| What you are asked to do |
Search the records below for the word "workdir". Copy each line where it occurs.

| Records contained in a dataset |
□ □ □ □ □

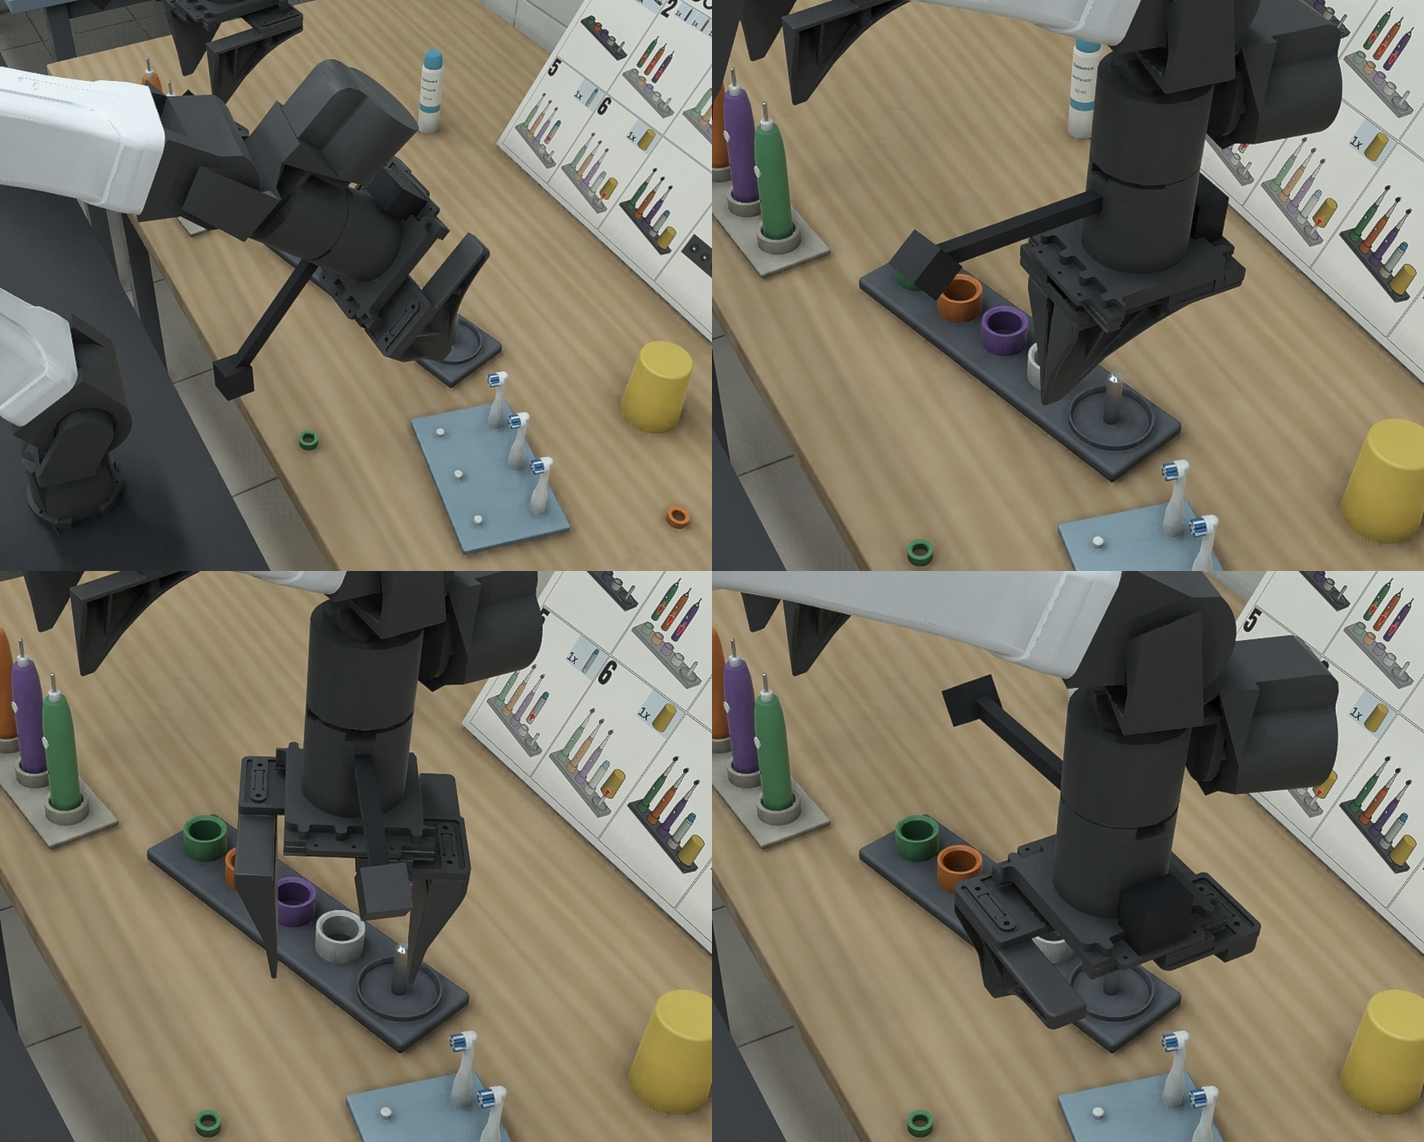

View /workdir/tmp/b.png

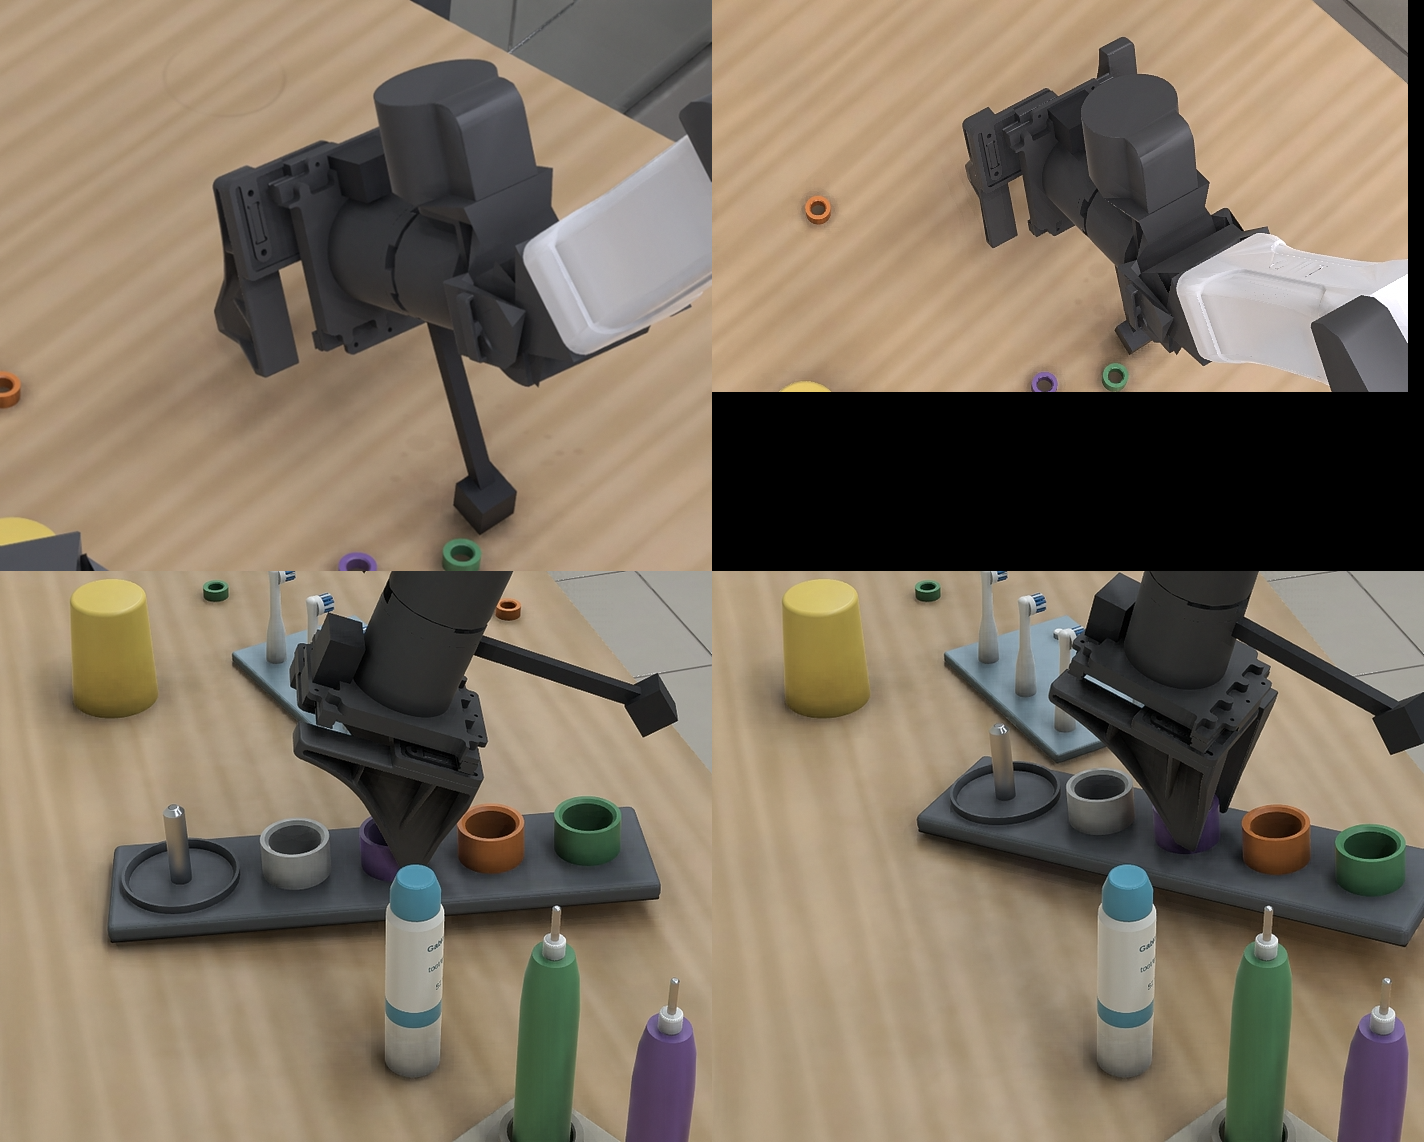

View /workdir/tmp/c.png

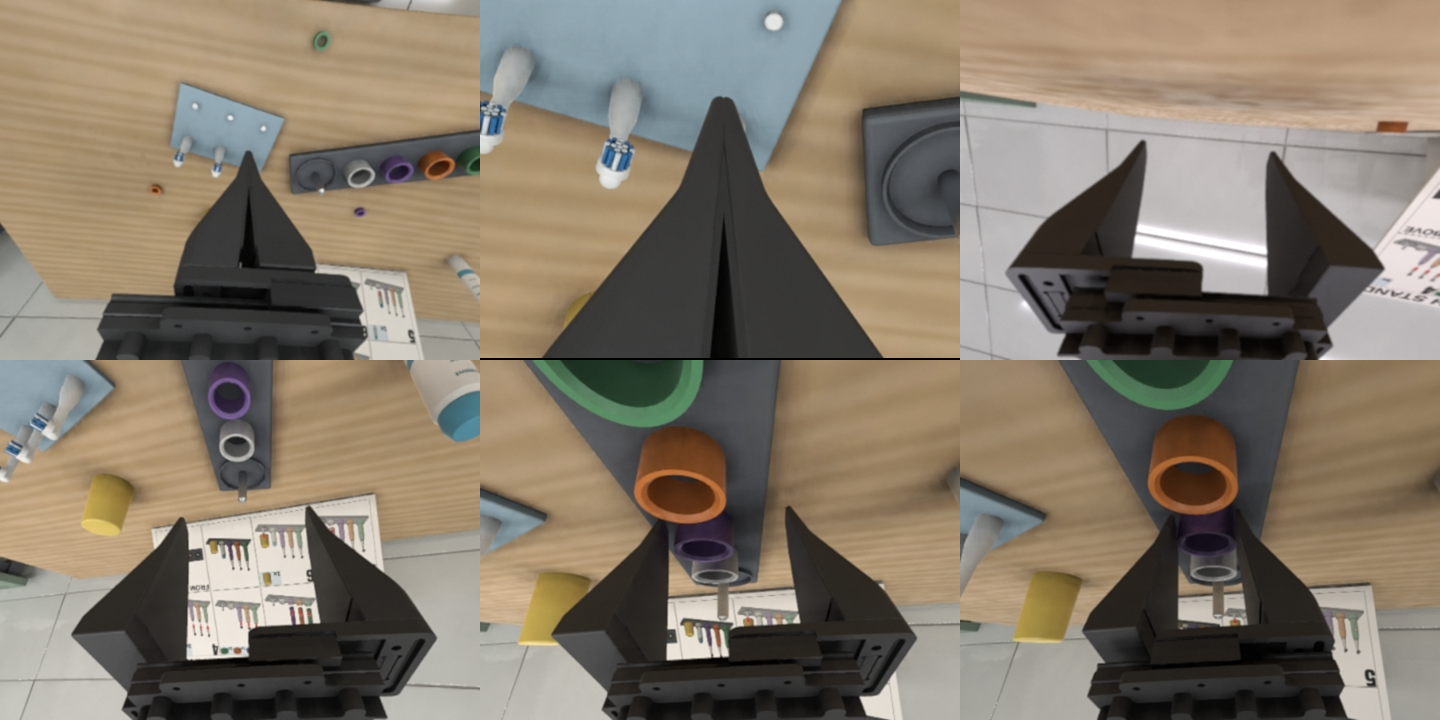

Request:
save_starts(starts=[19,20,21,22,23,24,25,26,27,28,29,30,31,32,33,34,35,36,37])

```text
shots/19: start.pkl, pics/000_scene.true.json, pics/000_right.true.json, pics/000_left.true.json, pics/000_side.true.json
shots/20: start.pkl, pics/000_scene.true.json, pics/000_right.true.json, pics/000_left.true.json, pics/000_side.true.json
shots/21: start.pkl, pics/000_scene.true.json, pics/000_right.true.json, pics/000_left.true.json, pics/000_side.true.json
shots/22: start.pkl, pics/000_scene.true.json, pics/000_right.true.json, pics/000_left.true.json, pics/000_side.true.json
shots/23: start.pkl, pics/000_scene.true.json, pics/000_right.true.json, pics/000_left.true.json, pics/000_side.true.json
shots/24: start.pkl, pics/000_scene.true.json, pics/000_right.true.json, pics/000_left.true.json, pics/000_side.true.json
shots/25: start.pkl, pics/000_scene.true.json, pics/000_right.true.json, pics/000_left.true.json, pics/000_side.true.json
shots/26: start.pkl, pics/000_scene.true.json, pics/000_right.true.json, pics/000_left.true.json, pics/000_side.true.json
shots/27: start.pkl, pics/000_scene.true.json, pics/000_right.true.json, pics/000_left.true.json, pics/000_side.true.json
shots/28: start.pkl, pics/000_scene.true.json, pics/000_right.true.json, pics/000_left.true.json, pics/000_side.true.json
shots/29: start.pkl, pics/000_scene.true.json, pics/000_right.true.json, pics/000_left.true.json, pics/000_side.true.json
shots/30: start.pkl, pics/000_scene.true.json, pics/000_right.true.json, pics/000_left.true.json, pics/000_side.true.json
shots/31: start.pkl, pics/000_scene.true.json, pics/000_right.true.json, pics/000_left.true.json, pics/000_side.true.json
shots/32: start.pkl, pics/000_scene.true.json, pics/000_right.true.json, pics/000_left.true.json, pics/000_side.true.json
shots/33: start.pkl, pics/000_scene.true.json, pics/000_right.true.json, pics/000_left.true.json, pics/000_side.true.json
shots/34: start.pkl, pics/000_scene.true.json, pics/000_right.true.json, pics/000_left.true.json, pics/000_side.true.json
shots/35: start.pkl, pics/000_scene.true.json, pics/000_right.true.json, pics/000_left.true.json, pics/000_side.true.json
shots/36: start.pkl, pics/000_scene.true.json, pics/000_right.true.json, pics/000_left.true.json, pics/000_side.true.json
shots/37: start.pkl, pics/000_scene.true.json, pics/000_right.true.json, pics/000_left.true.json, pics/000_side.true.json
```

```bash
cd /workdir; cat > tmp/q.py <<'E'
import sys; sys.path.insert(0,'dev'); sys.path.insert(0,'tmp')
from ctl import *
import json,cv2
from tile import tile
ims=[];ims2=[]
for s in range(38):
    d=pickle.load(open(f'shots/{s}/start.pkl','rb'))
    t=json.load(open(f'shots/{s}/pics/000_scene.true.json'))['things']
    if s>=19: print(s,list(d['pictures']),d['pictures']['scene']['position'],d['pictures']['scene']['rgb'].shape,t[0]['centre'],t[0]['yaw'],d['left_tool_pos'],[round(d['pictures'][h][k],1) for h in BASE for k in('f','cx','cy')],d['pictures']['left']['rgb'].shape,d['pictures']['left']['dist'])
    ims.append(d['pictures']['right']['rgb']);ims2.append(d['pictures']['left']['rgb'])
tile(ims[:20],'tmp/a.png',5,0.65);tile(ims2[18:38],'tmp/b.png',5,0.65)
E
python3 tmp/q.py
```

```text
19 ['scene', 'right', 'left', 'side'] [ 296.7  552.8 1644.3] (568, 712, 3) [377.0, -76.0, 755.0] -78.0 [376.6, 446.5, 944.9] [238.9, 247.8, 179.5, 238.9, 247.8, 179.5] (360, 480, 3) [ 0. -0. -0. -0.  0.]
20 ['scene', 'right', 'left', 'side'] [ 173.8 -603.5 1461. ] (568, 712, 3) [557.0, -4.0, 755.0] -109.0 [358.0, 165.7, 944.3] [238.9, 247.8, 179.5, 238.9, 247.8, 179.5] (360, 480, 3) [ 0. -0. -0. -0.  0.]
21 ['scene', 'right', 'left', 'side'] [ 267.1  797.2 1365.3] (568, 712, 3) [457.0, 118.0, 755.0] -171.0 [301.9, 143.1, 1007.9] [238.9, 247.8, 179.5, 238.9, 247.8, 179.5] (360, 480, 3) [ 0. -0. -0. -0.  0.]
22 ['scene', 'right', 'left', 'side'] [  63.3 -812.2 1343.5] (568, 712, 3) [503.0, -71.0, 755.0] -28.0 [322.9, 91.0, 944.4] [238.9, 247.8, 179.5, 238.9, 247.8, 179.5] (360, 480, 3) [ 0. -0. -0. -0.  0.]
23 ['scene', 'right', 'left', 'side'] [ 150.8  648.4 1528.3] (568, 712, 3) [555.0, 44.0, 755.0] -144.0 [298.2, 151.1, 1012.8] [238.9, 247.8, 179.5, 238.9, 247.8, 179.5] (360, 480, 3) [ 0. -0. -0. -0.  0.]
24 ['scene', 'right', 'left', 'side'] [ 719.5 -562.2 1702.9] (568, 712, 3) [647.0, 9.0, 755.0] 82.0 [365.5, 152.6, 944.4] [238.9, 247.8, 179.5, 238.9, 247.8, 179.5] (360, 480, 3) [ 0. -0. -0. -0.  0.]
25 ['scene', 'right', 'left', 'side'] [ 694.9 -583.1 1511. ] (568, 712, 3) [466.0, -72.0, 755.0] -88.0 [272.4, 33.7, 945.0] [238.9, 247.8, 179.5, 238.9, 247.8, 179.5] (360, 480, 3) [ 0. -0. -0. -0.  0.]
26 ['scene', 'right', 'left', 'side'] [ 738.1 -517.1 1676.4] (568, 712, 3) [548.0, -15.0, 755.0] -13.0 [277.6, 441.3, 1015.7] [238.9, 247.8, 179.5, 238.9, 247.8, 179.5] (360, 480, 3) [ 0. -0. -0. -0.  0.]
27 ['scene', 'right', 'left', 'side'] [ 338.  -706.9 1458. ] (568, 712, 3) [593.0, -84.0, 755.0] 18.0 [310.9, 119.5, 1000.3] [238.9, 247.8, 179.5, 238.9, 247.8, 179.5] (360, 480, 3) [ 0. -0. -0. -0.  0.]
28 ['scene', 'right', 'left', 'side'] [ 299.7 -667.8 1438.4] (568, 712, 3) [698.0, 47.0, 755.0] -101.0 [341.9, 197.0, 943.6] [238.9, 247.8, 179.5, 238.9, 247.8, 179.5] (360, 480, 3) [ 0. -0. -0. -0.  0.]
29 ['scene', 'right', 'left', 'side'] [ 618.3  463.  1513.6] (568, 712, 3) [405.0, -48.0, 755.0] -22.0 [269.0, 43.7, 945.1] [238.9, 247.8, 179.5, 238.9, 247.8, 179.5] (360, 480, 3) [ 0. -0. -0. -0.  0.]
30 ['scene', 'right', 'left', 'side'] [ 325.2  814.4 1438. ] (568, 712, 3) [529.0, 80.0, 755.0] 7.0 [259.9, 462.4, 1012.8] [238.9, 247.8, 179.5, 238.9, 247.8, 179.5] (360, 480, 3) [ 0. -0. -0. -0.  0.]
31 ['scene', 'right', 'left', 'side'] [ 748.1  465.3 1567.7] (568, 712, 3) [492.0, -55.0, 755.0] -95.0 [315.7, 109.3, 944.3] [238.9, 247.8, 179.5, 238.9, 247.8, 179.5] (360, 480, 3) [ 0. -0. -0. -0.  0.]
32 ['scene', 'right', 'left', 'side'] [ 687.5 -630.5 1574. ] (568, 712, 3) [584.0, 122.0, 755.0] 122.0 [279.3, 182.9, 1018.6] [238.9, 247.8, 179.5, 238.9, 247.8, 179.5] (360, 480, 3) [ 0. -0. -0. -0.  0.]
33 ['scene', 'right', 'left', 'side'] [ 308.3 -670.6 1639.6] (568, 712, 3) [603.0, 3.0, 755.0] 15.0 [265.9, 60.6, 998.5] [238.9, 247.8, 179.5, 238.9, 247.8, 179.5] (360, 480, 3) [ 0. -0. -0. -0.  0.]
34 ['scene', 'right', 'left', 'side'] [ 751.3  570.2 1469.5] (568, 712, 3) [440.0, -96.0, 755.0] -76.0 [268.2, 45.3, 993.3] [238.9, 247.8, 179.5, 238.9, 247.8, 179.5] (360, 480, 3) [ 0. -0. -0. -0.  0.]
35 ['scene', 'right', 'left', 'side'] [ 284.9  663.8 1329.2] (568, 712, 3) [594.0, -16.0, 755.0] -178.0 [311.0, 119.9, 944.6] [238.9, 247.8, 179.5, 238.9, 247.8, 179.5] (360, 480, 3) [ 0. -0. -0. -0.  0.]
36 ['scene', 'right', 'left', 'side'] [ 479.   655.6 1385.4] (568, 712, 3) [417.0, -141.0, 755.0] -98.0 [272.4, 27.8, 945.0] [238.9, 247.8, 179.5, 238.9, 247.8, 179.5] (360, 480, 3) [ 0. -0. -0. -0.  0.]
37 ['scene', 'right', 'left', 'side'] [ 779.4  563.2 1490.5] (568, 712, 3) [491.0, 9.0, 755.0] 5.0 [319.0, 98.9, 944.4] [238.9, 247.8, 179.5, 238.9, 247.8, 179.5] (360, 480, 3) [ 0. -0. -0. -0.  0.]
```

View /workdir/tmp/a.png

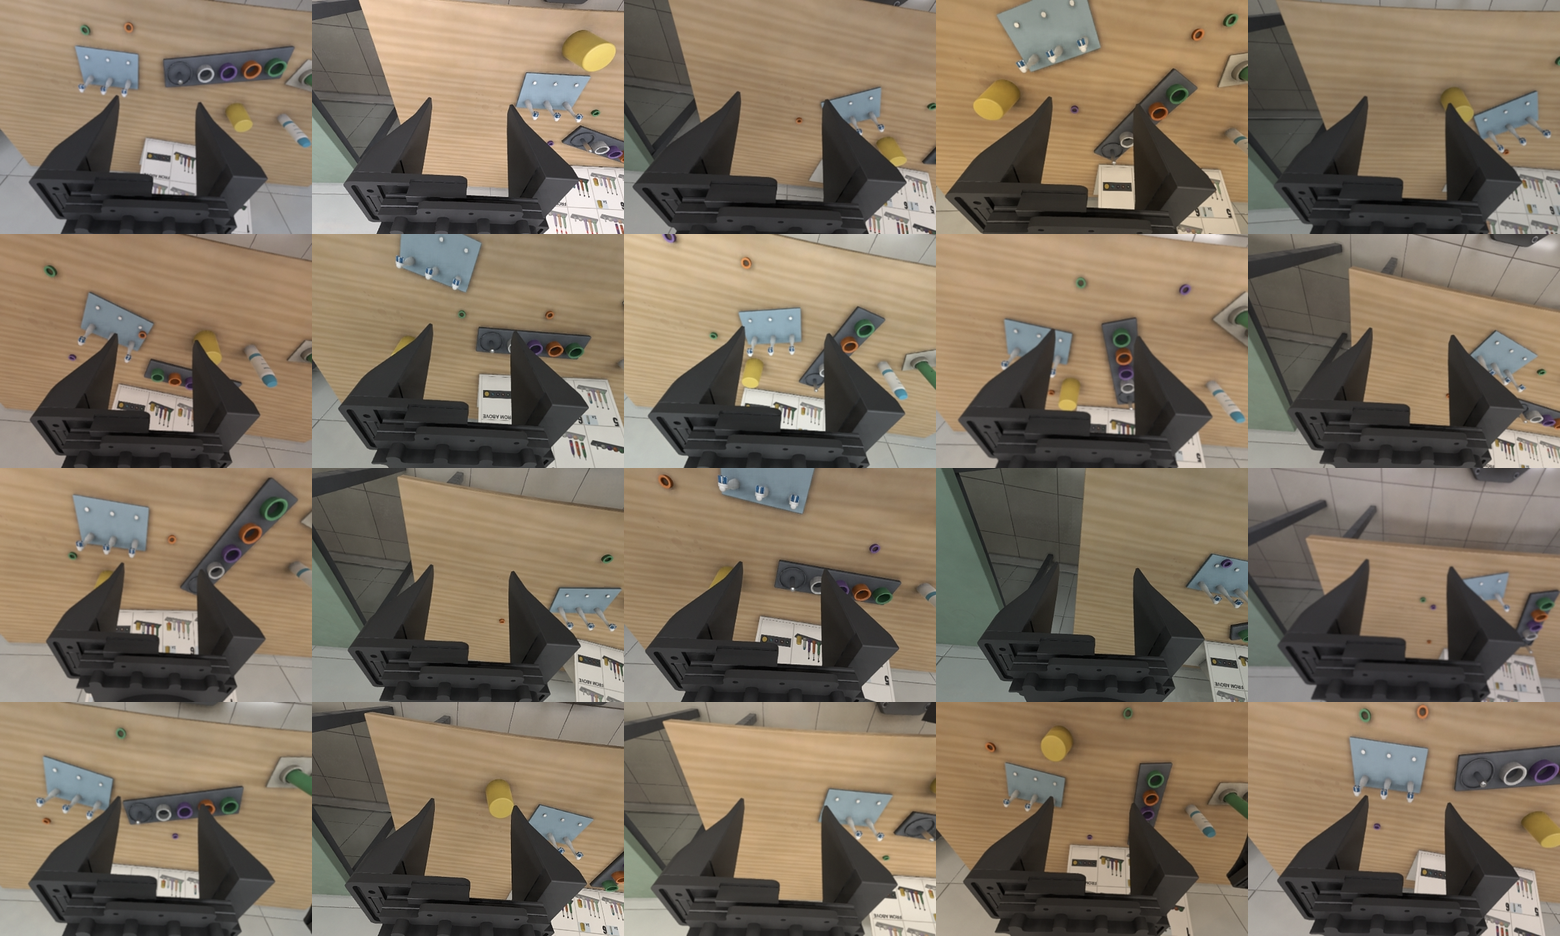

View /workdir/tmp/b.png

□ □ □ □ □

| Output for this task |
View /workdir/tmp/b.png
View /workdir/tmp/c.png
cd /workdir; cat > tmp/q.py <<'E'
View /workdir/tmp/a.png
View /workdir/tmp/b.png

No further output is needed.